The gingival epithelium plays a key role in protecting the supporting structures of the teeth from bacteria and their products. In ex vivo experiments, we recently showed that the cytolethal distending toxin (Cdt) from the periodontal pathogen Aggregatibacter actinomycetemcomitans causes extensive damage to gingival tissue. Morphological changes included detachment of the keratinized outer layer, distention of spinous and basal cells in the oral epithelium, disruption of rete pegs, and apparent dissolution of cell junctions. Adherens junctions (zonula adherens) are essential for maintaining barrier function and integrity of gingival epithelium.

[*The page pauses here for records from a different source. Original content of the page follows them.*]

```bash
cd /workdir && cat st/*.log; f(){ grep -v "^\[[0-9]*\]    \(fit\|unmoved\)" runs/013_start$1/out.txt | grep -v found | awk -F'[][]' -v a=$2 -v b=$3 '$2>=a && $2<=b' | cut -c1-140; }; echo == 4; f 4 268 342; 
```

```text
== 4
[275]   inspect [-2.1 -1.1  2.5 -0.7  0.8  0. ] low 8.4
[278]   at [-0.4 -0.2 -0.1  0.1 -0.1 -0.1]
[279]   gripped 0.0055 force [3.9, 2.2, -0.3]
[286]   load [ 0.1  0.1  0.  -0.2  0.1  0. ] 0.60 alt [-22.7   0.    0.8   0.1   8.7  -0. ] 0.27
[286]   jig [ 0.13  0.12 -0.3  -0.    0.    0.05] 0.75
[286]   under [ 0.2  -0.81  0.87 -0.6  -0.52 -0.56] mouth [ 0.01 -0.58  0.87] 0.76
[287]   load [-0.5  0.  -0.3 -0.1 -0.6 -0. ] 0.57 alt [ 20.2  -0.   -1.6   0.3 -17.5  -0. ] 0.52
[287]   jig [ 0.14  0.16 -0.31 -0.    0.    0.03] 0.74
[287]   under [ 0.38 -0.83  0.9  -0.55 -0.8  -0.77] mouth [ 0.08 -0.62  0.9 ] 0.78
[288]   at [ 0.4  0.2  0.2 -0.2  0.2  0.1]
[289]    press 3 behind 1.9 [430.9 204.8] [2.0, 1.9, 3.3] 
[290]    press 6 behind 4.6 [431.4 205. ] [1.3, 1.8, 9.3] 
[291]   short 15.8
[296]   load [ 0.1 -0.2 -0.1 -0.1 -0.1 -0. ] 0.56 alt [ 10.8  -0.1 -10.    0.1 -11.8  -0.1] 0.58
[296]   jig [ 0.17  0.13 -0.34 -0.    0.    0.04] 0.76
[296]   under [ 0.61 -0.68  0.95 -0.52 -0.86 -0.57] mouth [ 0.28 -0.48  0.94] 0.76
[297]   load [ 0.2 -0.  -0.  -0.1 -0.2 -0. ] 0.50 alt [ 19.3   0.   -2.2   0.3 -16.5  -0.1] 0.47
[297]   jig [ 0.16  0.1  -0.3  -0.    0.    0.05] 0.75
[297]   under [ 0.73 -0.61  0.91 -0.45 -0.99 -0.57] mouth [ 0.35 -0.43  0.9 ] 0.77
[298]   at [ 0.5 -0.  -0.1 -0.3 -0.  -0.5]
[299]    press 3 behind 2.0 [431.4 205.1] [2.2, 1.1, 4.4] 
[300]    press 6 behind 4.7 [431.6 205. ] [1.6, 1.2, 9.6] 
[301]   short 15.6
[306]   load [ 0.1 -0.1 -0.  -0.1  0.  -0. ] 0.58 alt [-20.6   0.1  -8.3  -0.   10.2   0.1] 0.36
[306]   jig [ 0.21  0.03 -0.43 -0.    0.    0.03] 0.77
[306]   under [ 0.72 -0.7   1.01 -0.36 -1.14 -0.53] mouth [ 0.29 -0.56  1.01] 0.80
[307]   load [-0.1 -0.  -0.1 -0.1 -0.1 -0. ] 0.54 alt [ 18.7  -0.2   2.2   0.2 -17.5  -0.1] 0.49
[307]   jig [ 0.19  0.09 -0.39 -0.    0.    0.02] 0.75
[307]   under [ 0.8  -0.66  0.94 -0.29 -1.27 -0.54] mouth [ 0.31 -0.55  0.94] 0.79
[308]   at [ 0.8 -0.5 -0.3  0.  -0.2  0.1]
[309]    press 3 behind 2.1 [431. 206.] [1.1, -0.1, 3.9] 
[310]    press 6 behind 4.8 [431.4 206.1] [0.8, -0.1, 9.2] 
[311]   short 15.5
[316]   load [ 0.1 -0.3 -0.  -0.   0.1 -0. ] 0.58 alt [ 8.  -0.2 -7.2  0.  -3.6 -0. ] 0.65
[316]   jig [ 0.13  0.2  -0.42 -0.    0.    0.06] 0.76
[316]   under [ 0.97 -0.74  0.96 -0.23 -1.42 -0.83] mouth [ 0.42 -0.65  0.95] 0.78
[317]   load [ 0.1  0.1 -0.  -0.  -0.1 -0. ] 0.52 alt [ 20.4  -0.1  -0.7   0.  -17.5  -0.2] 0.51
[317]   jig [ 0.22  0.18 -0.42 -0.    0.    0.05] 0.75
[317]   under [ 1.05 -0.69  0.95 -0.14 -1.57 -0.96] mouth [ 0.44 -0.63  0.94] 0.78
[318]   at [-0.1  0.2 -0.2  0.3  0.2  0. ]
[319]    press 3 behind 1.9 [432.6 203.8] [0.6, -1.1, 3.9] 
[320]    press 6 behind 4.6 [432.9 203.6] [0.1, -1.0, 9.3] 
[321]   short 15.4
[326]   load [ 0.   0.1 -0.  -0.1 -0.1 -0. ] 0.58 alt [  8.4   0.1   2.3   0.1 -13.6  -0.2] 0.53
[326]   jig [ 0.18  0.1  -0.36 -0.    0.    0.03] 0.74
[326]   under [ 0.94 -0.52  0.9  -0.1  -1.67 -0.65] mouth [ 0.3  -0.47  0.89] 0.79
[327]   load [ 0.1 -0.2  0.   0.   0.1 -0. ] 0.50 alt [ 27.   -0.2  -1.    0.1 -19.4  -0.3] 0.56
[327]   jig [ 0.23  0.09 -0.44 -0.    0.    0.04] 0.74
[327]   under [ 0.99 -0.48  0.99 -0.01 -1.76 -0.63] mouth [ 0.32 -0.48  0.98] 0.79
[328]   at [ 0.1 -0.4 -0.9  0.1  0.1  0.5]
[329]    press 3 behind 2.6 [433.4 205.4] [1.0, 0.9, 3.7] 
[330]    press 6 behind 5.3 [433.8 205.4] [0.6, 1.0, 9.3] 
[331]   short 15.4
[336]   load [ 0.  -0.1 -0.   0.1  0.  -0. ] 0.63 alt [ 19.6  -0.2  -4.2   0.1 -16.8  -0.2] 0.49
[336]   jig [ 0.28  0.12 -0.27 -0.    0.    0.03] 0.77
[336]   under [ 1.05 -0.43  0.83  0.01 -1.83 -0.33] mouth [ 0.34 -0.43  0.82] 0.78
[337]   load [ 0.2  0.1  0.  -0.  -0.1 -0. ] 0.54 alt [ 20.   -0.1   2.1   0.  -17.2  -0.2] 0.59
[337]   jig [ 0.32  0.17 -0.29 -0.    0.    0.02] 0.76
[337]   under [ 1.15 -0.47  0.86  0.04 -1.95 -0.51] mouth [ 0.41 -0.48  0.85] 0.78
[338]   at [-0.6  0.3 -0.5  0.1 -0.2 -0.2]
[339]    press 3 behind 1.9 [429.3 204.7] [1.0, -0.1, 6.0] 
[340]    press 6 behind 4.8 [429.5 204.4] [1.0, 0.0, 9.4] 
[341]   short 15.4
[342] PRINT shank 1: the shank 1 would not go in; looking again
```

Therefore, immunohistochemical and RT-PCR analyses of human gingival explants (HGX) and human gingival epithelial cells (HGEC) were utilized for a closer examination of the effects of the Cdt on E-cadherin, the key membrane component of adherens junctions. Although there was some variability among tissue donors, exposure of gingival tissue or isolated epithelial cells to the toxin generally resulted in a pronounced increase in the expression and cytosolic distribution of E-cadherin, accompanied by an increase in levels of the intracellular scaffolding proteins β-catenin and β-actin. These results indicate that the Cdt induced substantial remodeling of adherens junctions, with a potential impact on the barrier function of gingival epithelium. Abbreviations: cytolethal distending toxin (Cdt), 4′,6-diamidino-2-phenylindole (DAPI), human gingival epithelial cells (HGEC), human gingival explants (HGX), human gingival fibroblasts (HGF), transepithelial resistance (TER).